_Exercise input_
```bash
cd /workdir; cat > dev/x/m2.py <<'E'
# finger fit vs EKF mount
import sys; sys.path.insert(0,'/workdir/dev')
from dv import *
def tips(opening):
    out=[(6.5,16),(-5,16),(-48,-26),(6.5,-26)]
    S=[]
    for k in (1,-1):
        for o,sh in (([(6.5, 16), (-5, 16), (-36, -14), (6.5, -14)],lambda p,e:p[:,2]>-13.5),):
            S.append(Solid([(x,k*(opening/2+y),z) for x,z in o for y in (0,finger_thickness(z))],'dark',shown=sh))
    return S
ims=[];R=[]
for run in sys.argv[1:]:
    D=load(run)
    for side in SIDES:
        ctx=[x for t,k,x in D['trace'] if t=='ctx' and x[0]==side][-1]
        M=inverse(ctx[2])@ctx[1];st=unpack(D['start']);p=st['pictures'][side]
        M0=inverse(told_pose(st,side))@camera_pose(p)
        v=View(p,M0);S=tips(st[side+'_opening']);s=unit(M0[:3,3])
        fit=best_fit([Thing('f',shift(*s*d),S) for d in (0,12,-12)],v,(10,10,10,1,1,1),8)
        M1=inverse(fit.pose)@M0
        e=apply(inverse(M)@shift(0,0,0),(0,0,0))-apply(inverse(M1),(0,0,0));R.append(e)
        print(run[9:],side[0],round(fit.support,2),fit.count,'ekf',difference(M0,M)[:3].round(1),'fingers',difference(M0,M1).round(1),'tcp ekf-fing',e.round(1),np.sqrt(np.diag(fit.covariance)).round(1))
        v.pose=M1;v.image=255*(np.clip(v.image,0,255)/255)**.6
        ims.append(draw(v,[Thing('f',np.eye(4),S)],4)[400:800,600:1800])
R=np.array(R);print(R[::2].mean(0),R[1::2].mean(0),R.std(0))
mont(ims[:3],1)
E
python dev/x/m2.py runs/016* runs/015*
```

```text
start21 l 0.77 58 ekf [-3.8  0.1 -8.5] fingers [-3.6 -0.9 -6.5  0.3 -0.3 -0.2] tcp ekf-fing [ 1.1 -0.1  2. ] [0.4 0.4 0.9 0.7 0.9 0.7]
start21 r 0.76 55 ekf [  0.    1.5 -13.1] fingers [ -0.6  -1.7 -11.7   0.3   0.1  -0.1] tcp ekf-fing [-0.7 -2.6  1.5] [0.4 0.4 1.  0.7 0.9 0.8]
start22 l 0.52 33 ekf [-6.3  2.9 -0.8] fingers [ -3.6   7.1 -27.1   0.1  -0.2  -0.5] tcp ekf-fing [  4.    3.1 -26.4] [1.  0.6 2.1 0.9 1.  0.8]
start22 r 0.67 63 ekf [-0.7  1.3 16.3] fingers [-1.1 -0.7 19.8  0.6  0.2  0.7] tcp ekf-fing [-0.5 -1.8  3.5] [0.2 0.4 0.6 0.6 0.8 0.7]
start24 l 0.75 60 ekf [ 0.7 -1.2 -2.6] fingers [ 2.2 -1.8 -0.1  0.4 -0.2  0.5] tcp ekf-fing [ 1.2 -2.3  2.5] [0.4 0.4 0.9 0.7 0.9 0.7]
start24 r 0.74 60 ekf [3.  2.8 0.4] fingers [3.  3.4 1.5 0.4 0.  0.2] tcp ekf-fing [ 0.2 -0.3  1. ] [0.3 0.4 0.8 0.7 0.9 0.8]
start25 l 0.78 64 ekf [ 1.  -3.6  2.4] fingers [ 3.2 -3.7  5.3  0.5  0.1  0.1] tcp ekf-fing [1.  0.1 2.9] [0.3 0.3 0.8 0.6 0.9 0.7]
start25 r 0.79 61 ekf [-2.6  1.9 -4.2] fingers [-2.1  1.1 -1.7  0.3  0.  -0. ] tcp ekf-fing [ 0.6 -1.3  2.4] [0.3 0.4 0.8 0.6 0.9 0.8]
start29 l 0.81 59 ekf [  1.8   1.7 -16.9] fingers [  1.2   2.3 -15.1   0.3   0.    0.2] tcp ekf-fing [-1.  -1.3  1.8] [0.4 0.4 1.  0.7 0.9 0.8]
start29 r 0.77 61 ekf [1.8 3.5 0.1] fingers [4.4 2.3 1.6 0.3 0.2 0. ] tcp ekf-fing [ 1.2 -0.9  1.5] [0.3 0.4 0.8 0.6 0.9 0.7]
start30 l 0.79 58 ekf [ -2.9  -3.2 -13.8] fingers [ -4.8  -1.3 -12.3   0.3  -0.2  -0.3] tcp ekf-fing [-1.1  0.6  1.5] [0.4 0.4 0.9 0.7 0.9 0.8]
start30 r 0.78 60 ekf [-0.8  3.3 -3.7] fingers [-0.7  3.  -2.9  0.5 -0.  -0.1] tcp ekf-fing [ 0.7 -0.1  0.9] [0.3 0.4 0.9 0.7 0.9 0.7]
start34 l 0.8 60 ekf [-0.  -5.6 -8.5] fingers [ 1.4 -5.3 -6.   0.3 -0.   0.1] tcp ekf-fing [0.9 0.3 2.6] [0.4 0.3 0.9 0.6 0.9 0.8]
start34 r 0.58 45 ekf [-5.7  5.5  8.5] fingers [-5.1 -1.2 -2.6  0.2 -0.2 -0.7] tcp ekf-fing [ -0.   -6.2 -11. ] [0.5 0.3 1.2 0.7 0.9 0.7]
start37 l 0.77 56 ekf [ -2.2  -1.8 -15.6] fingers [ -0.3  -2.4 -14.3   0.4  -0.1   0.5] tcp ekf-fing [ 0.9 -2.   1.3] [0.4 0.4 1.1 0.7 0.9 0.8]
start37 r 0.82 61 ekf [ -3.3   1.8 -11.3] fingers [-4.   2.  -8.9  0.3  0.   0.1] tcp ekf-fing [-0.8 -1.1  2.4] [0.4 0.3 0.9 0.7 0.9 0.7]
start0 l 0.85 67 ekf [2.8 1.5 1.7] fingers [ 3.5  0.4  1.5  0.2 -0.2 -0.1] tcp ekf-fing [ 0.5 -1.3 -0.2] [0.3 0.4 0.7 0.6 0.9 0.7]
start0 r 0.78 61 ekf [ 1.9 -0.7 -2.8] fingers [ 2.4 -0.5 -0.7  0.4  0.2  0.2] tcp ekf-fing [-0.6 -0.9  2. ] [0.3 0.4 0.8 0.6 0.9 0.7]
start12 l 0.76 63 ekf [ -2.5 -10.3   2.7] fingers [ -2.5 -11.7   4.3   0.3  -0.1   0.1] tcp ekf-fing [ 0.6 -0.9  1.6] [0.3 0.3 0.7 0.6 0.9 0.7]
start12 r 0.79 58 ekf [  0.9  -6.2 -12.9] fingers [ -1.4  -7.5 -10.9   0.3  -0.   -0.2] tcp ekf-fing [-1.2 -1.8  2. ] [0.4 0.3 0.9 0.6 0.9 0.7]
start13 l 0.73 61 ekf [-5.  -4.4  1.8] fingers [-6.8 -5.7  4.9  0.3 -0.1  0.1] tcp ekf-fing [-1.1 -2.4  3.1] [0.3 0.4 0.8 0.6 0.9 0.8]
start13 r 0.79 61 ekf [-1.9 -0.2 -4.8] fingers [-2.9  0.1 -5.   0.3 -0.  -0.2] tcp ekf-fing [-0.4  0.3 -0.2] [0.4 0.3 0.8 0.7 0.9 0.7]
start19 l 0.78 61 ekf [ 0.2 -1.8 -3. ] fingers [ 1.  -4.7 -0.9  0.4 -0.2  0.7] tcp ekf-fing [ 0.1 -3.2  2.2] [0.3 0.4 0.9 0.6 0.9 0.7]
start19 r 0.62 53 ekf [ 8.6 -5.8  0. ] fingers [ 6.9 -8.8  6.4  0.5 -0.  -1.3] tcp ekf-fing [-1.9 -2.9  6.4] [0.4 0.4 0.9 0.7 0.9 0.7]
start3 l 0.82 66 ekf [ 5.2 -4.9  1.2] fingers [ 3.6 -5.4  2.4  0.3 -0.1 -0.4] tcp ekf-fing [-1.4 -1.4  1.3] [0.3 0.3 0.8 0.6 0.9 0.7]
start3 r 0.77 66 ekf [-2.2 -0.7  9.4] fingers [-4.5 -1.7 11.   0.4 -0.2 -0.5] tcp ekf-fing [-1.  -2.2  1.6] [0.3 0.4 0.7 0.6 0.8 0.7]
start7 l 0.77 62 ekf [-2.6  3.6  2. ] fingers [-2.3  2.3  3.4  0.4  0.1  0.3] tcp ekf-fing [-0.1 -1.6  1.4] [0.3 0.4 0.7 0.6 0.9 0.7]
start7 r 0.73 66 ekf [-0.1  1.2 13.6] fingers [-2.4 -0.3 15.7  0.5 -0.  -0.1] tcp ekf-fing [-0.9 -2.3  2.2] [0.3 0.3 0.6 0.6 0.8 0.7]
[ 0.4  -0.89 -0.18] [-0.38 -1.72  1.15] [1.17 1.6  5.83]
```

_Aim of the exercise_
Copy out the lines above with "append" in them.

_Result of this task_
            S.append(Solid([(x,k*(opening/2+y),z) for x,z in o for y in (0,finger_thickness(z))],'dark',shown=sh))
        e=apply(inverse(M)@shift(0,0,0),(0,0,0))-apply(inverse(M1),(0,0,0));R.append(e)
        ims.append(draw(v,[Thing('f',np.eye(4),S)],4)[400:800,600:1800])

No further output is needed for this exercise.